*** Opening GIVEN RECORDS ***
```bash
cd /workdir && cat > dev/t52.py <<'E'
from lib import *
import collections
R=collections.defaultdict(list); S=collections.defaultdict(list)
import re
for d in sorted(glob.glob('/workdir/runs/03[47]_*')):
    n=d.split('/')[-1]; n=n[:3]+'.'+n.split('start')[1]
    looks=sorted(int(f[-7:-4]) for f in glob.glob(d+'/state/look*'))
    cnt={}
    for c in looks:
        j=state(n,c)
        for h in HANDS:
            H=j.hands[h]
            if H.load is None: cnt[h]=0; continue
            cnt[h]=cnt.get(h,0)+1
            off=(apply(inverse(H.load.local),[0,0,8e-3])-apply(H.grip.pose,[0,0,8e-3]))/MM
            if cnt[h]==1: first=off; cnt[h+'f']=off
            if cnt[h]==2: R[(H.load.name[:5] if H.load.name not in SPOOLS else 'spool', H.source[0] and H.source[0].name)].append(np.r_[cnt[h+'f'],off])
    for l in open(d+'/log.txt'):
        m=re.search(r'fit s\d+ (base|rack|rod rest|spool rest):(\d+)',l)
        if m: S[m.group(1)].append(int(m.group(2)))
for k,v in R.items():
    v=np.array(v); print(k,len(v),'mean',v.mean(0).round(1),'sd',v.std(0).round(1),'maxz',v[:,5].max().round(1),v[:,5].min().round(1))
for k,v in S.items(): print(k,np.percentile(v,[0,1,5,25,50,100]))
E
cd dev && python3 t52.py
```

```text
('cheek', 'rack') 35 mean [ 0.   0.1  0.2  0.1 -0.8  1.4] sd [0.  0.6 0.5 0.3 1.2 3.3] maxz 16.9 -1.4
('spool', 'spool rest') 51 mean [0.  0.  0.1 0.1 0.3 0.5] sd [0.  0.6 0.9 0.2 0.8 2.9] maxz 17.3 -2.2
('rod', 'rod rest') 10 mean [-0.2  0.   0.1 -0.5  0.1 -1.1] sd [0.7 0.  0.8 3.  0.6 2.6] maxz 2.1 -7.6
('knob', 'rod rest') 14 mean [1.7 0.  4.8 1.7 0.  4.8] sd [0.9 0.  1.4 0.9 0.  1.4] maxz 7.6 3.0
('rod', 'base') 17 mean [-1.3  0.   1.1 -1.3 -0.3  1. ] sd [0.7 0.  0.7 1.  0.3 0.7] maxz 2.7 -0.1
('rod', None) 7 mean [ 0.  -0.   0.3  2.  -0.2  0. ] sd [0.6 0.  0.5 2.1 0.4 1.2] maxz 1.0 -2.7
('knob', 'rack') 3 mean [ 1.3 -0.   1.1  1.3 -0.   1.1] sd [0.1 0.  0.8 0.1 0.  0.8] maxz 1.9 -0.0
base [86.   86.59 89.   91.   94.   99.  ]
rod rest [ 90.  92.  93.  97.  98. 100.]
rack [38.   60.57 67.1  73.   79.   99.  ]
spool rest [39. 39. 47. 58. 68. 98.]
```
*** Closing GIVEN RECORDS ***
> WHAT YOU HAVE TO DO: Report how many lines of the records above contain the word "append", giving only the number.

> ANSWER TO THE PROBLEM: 2